Check with the post office before you give the box – each country has different shipping regulations about how big the box can be. And check with the au pair about how likely the box is to arrive home! I always insure them so I can send the au pair money for the lost items if it doesn’t make it.

franzi December 29, 2009 at 12:03 pm

i’m not so sure if the prospect of a year end bonus is really raising the performance. what would you do if she is working so-so only? would you still pay the bonus? what if she asks for the bonus early?

i admit, i was slacking in my last month. i had mood swings, i wanted to do so many things that i didn’t manage to do the past 11 months that my hostkids and host family did suffer a lack of attention.
i’m sure though that if it would have been too much, my HP would have told me. and that’s my advise for families facing a lame duck AP: talk about it! 3-4 months before she leaves is best to talk about the whole “what do you want to do/see in your last months” thing. then you can also bring up the topic of trying to be supportive about her plans but wanting her to keep her performance up.

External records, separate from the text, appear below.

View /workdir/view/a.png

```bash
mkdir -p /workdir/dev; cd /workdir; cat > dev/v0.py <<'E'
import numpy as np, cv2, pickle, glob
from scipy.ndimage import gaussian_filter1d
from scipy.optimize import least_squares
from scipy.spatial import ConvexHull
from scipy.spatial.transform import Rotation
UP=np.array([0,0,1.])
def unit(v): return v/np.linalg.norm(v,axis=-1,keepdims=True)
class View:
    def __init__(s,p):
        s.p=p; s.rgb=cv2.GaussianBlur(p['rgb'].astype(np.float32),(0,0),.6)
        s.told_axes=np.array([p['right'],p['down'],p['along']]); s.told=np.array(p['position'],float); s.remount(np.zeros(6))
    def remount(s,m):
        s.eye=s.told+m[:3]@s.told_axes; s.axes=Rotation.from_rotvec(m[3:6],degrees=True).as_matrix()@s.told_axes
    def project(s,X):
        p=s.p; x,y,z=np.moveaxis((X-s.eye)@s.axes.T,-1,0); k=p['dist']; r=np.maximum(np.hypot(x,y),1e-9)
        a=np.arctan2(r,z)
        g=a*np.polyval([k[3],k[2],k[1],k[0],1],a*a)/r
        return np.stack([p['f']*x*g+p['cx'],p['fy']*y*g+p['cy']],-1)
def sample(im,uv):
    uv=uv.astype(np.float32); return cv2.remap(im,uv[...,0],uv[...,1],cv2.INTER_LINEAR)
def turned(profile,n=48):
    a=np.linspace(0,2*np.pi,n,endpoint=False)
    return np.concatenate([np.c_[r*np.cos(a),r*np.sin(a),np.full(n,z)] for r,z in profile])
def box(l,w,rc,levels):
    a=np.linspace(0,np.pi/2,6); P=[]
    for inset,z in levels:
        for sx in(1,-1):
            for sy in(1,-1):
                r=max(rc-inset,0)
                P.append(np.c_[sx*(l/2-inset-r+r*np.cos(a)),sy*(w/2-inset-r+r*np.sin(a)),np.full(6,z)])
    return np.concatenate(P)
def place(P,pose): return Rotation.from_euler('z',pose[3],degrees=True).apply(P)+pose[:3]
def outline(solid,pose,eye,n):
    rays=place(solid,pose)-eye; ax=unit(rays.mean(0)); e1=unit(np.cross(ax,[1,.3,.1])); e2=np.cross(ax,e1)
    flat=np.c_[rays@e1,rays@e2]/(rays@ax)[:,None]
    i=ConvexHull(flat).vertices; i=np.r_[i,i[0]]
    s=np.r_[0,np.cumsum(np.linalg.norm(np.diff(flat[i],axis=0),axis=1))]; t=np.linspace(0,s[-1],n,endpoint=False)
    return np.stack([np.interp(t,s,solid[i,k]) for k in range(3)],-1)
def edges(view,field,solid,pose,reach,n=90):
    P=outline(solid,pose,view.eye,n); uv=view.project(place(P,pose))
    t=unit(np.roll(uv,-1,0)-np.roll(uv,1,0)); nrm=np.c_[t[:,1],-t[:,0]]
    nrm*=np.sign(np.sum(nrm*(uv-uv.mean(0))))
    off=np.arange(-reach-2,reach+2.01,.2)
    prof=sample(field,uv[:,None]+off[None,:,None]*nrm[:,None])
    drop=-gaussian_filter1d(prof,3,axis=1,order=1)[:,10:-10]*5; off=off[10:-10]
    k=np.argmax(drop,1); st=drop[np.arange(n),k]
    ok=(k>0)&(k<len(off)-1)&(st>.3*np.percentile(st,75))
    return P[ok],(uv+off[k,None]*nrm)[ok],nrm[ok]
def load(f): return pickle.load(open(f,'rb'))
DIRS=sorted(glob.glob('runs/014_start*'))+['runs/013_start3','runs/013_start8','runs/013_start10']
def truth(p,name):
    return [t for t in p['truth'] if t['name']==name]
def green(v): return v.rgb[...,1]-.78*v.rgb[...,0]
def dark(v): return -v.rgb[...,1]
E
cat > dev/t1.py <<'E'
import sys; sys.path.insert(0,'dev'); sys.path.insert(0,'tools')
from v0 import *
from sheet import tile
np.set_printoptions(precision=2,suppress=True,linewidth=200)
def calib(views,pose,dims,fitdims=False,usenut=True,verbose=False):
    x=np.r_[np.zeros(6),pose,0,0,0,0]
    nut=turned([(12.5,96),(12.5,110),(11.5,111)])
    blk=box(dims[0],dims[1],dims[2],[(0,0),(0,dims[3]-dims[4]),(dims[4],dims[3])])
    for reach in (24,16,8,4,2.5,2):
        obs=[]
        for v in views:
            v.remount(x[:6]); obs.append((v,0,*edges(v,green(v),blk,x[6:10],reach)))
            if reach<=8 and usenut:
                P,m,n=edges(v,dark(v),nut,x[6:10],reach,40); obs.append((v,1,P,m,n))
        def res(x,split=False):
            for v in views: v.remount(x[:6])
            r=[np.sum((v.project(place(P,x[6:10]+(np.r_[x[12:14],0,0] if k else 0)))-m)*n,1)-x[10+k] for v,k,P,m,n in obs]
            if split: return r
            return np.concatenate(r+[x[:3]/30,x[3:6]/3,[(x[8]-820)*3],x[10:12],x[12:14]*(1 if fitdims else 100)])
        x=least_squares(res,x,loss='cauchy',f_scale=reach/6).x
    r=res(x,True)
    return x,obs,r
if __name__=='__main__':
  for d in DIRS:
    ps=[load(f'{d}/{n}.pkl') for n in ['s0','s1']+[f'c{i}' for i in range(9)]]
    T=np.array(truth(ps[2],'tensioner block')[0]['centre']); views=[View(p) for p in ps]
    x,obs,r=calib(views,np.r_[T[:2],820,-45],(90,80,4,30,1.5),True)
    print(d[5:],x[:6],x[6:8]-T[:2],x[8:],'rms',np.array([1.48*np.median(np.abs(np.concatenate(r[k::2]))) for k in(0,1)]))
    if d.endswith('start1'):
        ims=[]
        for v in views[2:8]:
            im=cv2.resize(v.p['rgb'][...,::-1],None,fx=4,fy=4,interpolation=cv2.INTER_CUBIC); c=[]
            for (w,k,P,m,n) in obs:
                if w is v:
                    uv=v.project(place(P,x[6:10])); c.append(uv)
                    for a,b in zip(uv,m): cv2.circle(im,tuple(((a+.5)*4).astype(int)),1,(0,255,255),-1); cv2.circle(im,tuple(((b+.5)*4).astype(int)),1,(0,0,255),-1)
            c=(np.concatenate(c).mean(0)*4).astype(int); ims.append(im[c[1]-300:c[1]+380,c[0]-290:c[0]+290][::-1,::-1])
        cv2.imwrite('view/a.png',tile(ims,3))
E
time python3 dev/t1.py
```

TXMom January 2, 2010 at 2:32 pm

Our LCC also has a talk with the au pair and reminds her to “stay focused” on the kids at about 8 months. With good AP/LCC relationships this talk has been helpful.

It seems that my agency has started sending the forms really early for the AP to decide to extend or not (at 6 months?) I think that is too early because the AP starts to think about the end when that form comes.

I believe one of our AP’s stole from us at the end of her stay; we didn’t discover things missing until after she was gone and we had no reason to suspect that she would steal or was stealing while she was still with us. I am heart broken by the violation of trust; obviously she never thought she would have to face us. Fortunately the children were never “violated” in any physically or mentally with her immaturity.

Anonymous January 8, 2010 at 3:13 pm

I’m glad this topic was posted and hope for more advice from host parents.